Stroke-related paralysis: Spinal stimulation could help restore mobility

Stroke patients were able to carry out daily activities with much ease after the treatment.
Ameya Paleja
Electrical nerve stimulation
Electrical nerve stimulation


Researchers at the University of Pittsburgh and Carnegie Mellon University have successfully tested neurotechnology to stimulate the spinal cord to improve arm and hand mobility in stroke patients instantly, a press release said. The technology could help patients affected by stroke to conduct their routine activities more easily.
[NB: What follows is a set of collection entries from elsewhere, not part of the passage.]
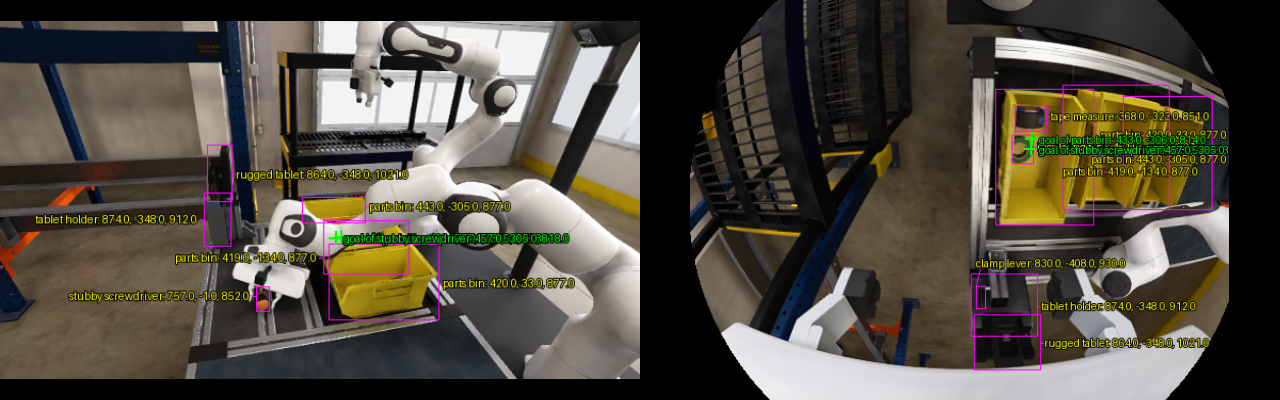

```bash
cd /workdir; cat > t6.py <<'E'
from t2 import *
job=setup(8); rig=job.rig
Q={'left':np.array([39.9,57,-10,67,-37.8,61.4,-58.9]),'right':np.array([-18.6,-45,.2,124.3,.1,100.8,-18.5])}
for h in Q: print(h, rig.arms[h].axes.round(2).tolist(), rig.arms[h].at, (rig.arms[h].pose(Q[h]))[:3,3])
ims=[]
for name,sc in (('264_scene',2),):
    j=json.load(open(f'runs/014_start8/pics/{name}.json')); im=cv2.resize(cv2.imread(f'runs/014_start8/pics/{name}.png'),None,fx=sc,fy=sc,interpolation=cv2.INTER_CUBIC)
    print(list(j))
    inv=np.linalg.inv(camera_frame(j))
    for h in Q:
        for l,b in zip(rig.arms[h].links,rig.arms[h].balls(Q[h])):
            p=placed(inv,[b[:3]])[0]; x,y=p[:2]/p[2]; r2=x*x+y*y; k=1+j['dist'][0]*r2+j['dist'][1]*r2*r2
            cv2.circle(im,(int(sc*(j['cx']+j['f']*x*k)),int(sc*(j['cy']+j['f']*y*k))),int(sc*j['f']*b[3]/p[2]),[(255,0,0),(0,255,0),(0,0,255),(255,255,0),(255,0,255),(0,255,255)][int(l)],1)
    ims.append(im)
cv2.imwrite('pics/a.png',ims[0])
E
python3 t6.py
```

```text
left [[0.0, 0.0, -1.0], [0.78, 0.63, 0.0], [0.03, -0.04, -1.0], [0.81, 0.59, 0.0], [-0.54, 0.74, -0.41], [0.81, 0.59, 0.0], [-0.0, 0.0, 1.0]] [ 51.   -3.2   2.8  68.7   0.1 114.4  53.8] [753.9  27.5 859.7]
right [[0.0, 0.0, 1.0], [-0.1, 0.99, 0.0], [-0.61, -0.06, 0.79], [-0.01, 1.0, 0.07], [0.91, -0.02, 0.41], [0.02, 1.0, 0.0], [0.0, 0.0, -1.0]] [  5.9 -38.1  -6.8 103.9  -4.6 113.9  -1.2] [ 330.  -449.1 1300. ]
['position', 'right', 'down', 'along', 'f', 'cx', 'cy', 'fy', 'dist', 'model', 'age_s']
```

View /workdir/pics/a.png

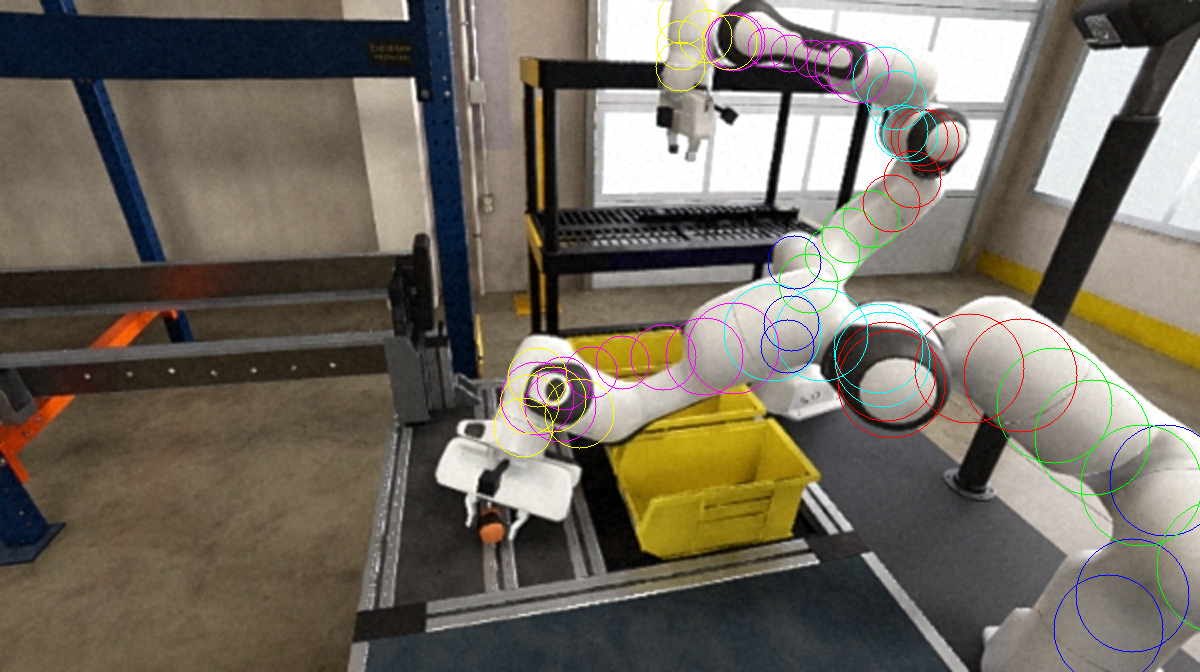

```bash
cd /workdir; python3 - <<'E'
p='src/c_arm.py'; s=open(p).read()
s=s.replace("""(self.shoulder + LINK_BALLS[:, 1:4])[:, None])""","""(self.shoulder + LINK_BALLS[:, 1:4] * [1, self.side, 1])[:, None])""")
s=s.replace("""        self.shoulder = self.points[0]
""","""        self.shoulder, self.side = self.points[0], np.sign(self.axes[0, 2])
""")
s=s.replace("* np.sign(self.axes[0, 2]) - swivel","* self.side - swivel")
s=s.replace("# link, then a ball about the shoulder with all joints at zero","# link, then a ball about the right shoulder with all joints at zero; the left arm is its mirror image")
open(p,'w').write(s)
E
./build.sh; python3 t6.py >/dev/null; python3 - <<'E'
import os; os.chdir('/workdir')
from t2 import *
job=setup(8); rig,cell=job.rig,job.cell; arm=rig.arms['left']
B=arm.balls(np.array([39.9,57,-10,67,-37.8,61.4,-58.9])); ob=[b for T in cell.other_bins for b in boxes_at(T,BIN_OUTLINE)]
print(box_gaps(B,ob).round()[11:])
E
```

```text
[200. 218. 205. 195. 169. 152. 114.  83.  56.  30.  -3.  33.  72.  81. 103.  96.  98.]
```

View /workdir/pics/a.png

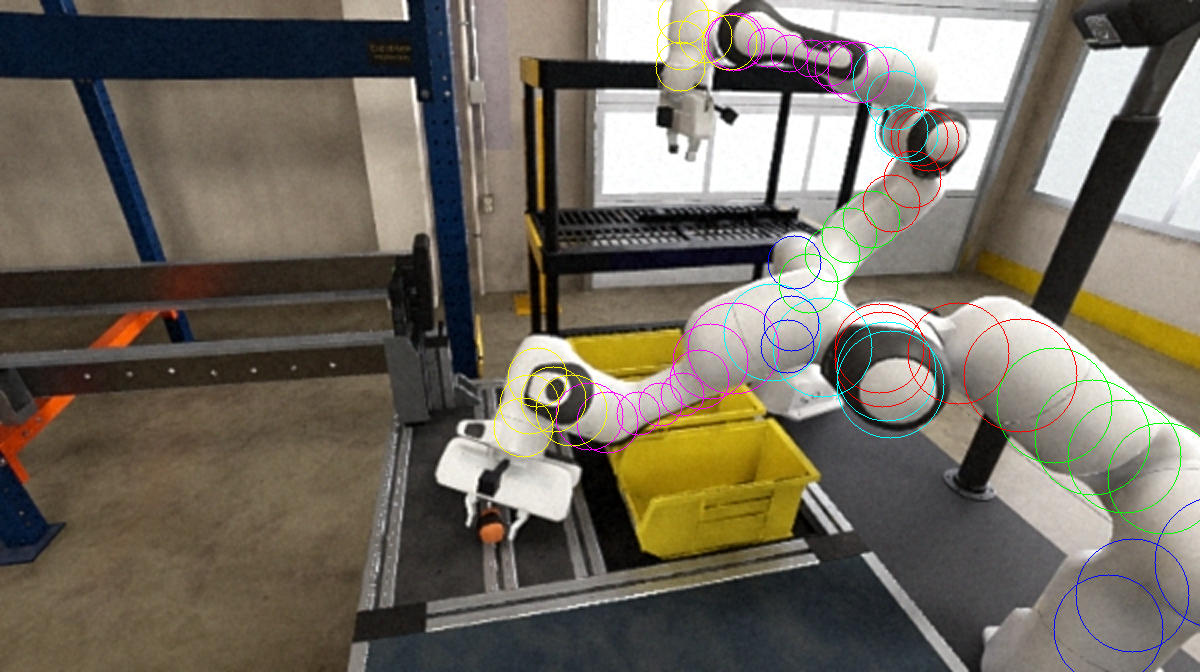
A stroke is a medical emergency in which the brain suffers damage from interrupting its blood supply. Globally, one in four individuals over 25 is likely to suffer from a stroke during their lifetime. As many as 75 percent of those end up with lasting deficits in their arm and hand motor control. This limits their physical autonomy. There is currently no effective treatment for paralysis which is caused by stroke.

How can electric stimulations help?

In spinal cord stimulation, electrodes are placed on the surface of the spinal cord to deliver pulses of electricity to the nerves. These pulses activate the nerve cells of the spinal cord. The approach has previously been used to treat high-grade, persistent pain and restore leg movement after spinal cord injury.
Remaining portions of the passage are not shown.